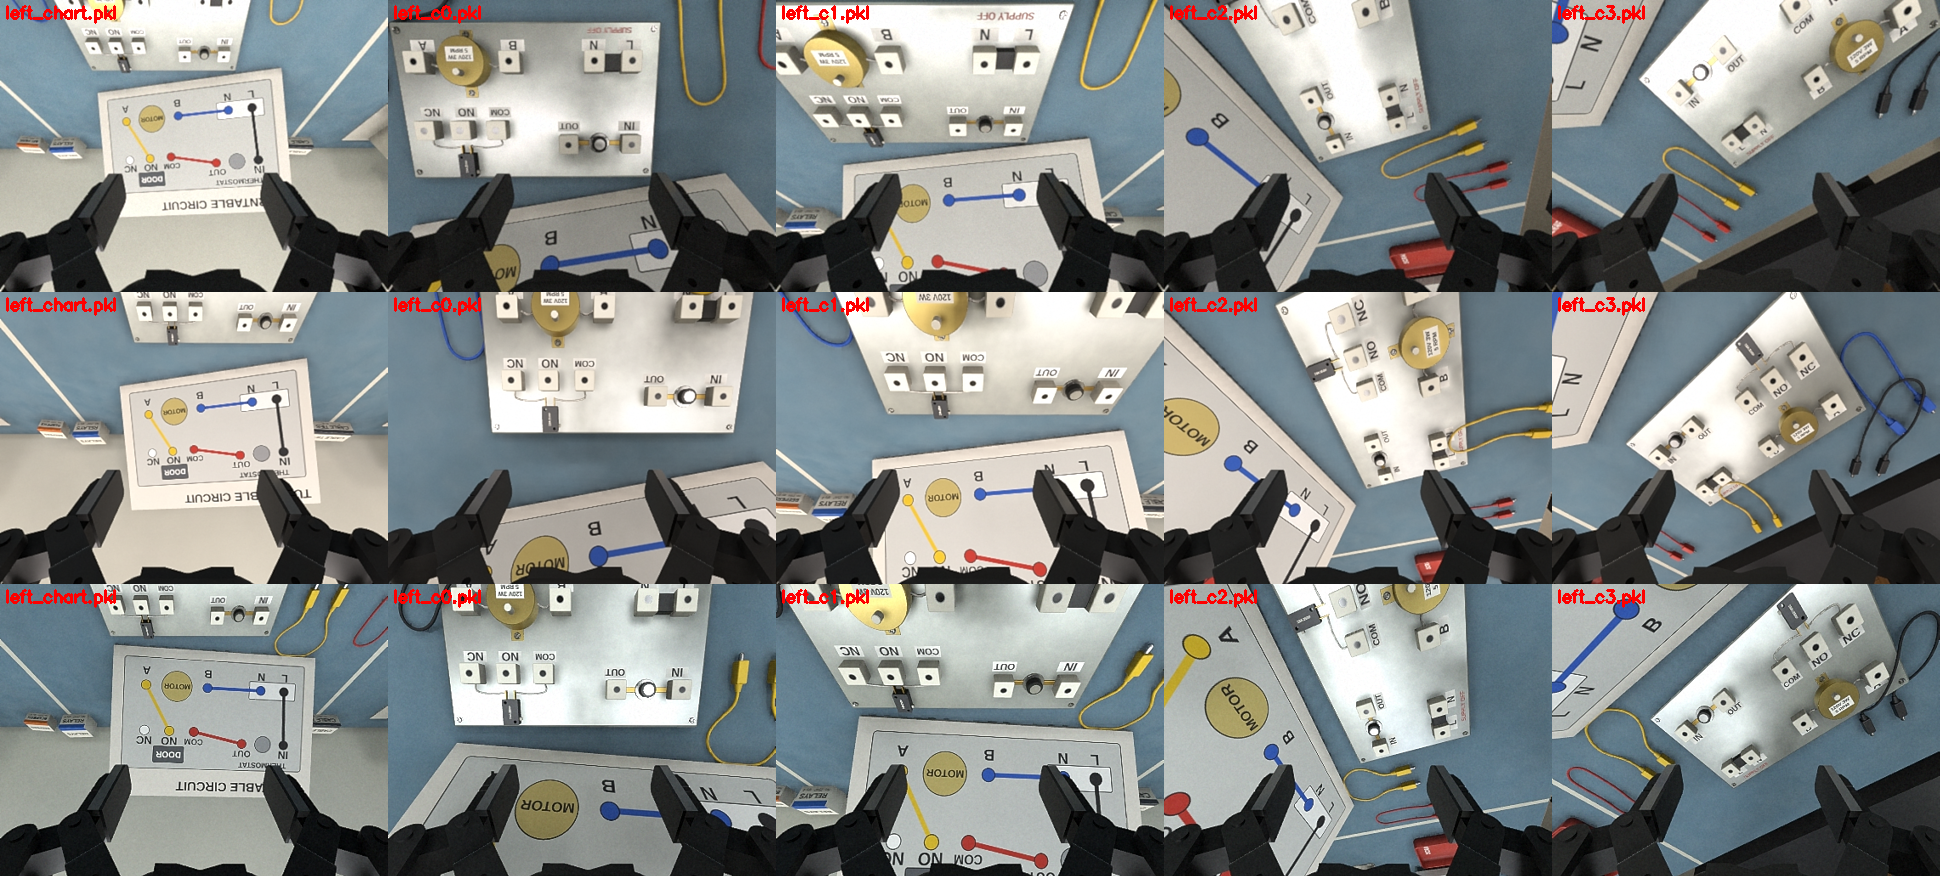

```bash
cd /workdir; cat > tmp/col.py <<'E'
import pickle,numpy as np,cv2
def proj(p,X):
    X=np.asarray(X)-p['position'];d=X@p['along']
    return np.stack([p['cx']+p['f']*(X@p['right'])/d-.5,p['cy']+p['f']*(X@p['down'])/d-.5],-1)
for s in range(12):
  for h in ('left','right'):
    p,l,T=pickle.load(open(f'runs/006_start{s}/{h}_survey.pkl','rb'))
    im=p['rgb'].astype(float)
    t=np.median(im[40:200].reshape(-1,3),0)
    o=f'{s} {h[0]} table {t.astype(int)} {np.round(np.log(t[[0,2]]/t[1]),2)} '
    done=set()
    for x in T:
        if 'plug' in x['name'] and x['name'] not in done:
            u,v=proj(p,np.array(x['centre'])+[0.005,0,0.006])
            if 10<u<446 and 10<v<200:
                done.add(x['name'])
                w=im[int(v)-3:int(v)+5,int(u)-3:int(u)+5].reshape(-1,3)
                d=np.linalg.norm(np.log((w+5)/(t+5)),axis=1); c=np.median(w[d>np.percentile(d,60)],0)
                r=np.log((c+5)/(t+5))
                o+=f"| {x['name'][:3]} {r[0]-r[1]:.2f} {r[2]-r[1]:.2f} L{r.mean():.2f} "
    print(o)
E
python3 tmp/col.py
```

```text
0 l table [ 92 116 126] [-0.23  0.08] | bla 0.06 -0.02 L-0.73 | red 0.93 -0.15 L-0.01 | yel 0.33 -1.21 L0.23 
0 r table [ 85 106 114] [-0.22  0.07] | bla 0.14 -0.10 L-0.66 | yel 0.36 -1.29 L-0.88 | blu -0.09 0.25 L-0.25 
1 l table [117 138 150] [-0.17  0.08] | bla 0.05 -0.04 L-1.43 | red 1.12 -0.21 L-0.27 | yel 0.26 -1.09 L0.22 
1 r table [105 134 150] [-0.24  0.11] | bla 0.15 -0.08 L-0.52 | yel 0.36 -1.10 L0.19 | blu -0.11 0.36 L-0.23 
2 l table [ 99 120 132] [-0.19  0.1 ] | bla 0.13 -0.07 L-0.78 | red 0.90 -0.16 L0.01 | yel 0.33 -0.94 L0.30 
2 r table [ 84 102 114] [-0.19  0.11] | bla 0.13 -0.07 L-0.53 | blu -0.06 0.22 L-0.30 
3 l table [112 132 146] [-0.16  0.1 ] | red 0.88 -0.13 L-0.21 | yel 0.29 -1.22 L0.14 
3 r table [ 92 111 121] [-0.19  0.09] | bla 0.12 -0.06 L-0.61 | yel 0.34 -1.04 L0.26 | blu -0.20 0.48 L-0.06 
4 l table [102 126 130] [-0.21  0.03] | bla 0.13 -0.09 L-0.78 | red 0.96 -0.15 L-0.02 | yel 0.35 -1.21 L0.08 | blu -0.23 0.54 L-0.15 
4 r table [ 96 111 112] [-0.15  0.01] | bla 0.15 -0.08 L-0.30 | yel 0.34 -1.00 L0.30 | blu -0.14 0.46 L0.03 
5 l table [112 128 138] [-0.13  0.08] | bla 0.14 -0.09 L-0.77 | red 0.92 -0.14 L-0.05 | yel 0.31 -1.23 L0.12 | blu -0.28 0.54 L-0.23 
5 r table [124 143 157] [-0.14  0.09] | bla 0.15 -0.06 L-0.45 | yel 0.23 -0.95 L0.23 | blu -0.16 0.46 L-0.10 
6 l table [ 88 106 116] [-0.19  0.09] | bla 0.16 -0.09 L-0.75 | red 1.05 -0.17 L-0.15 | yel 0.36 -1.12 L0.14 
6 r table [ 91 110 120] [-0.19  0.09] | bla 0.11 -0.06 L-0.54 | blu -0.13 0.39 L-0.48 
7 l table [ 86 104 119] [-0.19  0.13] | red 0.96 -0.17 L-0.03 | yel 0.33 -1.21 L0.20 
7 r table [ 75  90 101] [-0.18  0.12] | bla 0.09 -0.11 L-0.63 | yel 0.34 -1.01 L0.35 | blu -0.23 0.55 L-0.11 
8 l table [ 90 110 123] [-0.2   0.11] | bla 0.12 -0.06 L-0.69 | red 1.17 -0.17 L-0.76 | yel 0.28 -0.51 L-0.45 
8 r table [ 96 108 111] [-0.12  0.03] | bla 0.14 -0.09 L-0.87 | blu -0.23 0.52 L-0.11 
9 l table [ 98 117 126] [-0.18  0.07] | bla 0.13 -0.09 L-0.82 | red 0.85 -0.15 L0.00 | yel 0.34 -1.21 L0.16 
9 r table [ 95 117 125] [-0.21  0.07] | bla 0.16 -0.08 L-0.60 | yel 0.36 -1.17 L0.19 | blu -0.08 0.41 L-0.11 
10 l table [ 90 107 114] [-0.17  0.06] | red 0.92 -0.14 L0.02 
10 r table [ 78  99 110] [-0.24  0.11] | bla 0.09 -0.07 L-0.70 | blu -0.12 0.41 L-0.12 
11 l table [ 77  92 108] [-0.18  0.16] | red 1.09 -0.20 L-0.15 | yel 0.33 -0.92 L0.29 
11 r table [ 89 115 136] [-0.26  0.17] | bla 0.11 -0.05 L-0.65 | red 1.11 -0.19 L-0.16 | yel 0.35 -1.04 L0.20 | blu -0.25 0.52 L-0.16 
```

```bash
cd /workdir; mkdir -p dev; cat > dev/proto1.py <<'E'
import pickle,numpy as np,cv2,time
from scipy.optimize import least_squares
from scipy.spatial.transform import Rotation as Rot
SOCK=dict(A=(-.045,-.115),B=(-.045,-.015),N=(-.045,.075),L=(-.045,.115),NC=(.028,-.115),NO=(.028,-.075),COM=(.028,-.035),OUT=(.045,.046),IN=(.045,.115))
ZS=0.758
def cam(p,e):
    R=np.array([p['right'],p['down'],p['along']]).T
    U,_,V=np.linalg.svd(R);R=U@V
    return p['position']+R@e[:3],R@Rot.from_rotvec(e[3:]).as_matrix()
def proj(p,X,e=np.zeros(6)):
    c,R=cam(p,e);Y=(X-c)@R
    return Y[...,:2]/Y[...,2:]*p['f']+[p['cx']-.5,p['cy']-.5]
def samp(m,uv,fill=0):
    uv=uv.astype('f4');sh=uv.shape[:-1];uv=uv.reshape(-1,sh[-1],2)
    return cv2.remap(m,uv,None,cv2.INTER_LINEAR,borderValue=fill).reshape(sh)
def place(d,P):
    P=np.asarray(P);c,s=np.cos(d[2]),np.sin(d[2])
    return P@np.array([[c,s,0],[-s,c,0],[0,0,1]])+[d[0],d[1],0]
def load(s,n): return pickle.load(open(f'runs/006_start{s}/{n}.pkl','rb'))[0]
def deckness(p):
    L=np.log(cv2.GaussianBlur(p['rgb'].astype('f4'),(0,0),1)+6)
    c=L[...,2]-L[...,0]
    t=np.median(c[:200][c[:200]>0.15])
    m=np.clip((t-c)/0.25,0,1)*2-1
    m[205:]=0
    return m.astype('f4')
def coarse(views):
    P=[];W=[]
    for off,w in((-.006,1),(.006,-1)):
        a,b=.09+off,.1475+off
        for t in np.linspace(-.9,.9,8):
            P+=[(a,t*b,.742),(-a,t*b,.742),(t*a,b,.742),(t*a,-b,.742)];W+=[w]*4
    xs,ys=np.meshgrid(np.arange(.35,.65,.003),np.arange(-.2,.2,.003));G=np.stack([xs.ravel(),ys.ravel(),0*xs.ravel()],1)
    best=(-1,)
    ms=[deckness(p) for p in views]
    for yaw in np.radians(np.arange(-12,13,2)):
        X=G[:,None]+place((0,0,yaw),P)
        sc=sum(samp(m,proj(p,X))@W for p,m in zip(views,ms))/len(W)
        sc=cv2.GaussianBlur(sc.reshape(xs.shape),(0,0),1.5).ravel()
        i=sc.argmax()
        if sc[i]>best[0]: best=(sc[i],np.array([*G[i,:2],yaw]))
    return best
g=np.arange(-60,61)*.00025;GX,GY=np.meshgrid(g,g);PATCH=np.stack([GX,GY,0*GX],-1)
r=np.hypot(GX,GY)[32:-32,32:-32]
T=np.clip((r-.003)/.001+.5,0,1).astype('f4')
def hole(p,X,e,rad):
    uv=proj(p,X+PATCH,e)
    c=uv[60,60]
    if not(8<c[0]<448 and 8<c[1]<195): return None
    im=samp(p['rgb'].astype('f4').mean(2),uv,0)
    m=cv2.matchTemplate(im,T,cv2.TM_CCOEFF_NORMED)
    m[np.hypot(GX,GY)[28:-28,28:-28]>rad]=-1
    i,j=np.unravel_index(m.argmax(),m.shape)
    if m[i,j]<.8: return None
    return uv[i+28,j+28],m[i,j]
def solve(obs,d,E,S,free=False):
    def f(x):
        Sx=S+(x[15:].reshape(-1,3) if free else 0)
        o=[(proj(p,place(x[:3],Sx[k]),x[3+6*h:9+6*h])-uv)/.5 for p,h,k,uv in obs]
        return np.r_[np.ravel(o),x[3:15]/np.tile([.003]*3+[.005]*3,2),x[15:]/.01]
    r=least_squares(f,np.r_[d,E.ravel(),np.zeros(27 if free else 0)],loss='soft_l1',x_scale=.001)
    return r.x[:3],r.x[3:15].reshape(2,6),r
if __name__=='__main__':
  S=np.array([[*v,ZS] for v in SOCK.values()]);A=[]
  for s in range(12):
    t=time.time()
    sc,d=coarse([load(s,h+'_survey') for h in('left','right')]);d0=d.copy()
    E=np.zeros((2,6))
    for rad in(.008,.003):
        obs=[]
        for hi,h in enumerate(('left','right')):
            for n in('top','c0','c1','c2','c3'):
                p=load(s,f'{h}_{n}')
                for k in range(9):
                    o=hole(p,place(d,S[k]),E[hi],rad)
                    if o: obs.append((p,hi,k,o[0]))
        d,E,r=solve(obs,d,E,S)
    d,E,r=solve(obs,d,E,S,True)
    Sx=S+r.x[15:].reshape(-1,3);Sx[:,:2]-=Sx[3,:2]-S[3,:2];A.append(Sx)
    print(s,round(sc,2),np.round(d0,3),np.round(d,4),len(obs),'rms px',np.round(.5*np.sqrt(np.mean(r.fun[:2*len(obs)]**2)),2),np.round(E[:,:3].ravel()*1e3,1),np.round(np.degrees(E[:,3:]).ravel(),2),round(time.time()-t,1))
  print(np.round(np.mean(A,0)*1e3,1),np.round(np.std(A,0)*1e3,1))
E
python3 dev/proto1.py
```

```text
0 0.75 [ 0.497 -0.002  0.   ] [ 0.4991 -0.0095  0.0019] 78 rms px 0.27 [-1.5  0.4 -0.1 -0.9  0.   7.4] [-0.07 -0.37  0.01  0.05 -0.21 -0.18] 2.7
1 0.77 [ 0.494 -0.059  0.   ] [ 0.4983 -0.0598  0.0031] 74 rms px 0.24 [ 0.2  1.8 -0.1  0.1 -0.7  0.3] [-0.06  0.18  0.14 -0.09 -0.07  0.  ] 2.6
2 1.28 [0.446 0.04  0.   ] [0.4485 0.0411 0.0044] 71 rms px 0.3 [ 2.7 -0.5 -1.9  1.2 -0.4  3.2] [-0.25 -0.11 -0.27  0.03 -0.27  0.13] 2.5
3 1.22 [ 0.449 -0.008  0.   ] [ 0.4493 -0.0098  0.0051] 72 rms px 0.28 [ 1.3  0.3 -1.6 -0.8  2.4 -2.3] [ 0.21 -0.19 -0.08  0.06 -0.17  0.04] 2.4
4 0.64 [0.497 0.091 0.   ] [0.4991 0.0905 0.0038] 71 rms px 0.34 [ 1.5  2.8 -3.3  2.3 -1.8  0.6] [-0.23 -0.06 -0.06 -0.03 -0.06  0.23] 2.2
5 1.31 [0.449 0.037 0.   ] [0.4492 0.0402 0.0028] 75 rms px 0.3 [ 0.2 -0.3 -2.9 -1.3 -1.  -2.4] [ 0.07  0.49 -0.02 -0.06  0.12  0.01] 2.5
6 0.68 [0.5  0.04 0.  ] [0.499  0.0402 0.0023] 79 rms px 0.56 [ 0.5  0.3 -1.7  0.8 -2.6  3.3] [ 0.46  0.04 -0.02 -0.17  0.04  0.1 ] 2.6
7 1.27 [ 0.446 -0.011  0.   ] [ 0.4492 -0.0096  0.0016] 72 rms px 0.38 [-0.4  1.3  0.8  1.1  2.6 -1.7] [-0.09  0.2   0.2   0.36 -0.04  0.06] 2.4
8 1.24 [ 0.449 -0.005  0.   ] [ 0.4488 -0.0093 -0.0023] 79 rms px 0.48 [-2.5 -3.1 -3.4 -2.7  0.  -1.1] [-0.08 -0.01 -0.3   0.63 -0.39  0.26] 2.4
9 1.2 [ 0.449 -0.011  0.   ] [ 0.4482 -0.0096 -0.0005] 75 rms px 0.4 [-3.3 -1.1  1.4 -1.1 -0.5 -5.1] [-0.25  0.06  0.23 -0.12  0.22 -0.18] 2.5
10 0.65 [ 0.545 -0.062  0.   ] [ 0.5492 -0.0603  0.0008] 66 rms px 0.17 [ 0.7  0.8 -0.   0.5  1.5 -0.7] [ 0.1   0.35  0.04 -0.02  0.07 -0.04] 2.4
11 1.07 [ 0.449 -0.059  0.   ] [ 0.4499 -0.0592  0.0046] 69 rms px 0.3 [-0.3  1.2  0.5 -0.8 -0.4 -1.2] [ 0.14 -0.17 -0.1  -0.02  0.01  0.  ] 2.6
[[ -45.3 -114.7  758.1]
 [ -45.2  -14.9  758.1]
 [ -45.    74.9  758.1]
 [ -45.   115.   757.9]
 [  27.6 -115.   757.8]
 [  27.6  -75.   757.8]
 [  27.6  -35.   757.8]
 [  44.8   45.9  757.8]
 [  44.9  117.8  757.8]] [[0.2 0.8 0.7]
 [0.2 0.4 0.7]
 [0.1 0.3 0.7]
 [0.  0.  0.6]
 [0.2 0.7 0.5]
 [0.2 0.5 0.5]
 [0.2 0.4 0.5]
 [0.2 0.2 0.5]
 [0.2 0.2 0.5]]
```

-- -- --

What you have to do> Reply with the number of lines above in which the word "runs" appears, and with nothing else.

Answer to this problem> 2